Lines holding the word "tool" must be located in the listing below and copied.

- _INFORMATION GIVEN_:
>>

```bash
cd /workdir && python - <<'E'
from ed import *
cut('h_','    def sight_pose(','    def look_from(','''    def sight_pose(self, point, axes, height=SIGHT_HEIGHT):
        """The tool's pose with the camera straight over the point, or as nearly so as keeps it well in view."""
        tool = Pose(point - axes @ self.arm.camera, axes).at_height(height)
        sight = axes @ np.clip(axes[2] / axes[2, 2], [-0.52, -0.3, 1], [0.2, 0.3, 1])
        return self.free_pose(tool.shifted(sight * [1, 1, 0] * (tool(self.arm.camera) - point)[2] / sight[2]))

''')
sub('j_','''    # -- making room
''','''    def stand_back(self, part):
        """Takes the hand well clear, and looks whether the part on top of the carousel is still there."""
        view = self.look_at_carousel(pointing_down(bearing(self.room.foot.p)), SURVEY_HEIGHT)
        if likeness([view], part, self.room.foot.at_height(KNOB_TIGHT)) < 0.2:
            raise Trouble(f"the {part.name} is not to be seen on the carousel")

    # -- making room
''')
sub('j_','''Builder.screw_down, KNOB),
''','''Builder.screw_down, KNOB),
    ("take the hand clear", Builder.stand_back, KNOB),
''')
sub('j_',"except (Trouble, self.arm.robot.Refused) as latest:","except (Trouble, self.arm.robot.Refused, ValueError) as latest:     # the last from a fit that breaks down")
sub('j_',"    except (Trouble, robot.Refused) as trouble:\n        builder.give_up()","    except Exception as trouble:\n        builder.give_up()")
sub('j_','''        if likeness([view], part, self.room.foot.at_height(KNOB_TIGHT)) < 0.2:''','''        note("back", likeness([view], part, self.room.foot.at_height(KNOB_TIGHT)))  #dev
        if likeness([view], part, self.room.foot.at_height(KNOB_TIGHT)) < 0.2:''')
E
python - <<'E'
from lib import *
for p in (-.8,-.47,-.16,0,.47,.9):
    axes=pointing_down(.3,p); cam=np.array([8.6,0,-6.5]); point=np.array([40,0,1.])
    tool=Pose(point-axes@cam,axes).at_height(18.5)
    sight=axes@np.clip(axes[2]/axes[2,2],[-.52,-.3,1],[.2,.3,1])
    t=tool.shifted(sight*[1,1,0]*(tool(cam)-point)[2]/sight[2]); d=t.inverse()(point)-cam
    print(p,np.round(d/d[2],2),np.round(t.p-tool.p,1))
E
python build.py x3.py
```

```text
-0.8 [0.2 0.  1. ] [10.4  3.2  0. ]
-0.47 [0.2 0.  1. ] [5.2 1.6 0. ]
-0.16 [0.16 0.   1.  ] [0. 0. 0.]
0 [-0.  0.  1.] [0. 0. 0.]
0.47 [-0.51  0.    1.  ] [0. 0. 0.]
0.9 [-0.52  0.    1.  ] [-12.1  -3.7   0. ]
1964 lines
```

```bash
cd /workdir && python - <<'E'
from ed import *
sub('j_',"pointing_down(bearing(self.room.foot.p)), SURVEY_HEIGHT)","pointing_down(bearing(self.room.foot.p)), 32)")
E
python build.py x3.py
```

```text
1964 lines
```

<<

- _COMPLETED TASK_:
        """The tool's pose with the camera straight over the point, or as nearly so as keeps it well in view."""
        tool = Pose(point - axes @ self.arm.camera, axes).at_height(height)
        return self.free_pose(tool.shifted(sight * [1, 1, 0] * (tool(self.arm.camera) - point)[2] / sight[2]))
    tool=Pose(point-axes@cam,axes).at_height(18.5)
    t=tool.shifted(sight*[1,1,0]*(tool(cam)-point)[2]/sight[2]); d=t.inverse()(point)-cam
    print(p,np.round(d/d[2],2),np.round(t.p-tool.p,1))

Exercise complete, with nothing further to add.